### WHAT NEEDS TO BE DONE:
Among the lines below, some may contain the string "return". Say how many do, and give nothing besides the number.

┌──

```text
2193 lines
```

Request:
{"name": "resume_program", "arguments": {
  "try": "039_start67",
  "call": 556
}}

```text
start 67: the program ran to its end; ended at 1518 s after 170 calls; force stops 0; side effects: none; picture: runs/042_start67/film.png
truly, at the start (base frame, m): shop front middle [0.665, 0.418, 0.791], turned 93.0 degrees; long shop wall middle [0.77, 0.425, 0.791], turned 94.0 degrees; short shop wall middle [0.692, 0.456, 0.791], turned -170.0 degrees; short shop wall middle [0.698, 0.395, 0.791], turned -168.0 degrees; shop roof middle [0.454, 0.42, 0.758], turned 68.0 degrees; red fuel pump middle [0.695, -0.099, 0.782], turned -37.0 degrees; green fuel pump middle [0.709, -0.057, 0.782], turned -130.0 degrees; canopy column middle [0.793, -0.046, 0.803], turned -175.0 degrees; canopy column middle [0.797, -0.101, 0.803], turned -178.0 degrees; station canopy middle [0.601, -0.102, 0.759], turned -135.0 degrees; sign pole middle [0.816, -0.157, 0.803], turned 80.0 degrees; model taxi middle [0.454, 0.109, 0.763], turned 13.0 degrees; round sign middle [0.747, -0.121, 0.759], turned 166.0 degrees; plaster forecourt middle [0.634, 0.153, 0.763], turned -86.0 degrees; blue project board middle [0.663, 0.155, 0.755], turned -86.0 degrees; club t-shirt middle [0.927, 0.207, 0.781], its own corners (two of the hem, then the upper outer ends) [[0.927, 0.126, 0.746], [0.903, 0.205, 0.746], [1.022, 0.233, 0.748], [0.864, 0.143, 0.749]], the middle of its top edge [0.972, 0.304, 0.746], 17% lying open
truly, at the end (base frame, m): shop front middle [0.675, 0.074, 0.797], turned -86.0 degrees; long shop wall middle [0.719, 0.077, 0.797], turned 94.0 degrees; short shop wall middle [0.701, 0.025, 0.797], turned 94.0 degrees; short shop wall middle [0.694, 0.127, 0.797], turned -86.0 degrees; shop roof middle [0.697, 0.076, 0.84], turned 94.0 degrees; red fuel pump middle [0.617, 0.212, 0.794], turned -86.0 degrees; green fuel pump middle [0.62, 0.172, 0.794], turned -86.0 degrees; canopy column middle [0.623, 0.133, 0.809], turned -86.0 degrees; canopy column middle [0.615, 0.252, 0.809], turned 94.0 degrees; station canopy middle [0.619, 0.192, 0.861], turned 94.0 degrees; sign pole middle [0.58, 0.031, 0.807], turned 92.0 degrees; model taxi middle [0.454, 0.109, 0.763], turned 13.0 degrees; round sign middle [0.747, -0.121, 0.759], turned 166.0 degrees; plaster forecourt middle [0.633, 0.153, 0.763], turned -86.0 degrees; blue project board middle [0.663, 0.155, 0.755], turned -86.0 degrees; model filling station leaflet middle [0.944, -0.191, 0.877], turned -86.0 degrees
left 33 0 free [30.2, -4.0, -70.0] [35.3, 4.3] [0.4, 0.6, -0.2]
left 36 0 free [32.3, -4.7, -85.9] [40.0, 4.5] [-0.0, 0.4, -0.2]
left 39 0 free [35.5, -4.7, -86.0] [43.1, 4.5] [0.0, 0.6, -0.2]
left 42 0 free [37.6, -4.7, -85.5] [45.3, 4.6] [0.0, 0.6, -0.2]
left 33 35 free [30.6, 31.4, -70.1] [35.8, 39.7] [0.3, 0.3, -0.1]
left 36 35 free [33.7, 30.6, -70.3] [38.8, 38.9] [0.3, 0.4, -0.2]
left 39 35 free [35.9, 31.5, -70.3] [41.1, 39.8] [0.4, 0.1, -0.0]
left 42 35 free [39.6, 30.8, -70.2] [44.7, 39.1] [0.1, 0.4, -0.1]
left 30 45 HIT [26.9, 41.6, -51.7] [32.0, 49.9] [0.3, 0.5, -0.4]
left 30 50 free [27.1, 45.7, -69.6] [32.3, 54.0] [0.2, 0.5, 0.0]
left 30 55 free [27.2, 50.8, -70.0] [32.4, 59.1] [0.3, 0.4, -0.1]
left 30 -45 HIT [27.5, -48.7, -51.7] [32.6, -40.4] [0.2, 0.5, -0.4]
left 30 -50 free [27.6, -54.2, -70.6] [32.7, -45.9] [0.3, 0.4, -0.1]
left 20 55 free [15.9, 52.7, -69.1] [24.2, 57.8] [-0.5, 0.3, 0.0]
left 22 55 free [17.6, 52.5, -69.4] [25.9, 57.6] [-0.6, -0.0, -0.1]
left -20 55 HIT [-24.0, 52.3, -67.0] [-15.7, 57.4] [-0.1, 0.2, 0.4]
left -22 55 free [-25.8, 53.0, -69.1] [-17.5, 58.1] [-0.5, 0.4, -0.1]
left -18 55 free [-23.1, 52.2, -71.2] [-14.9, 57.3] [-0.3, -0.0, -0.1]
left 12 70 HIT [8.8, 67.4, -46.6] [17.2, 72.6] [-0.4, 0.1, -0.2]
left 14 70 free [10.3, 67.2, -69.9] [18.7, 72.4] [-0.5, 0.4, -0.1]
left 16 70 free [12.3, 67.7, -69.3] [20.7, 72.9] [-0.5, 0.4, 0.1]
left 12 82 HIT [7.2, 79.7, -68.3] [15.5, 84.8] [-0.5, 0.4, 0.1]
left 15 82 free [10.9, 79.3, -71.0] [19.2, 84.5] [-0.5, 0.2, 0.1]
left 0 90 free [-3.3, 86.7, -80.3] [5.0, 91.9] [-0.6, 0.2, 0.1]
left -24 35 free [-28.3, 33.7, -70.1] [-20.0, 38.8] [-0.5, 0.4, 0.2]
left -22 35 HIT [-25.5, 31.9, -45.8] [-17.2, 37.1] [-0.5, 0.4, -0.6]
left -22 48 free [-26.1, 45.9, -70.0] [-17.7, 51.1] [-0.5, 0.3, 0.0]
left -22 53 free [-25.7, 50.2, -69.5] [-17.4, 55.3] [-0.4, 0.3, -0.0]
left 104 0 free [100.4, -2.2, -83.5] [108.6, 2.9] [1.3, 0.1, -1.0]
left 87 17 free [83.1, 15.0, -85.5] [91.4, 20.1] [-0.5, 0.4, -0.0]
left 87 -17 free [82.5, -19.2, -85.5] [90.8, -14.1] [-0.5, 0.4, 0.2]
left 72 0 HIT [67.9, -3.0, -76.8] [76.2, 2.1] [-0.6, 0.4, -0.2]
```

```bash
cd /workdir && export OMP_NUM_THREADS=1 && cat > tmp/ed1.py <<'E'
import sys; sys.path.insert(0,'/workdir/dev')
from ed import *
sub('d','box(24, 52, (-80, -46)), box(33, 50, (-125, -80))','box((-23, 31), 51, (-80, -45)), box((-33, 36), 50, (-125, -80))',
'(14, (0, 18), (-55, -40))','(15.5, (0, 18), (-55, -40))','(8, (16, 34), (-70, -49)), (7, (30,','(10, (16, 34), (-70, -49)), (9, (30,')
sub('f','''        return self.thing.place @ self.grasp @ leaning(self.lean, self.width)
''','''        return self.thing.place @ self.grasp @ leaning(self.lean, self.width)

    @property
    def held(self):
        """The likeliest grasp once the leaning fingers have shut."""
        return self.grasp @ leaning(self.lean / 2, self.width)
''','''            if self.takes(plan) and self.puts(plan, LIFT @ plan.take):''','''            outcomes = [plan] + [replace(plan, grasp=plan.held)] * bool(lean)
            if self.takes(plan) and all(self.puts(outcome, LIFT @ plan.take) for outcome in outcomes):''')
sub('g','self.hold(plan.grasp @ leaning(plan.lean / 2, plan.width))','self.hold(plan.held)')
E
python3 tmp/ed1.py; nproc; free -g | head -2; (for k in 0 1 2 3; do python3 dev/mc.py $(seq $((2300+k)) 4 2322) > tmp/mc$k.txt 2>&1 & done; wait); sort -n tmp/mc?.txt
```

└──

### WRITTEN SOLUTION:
3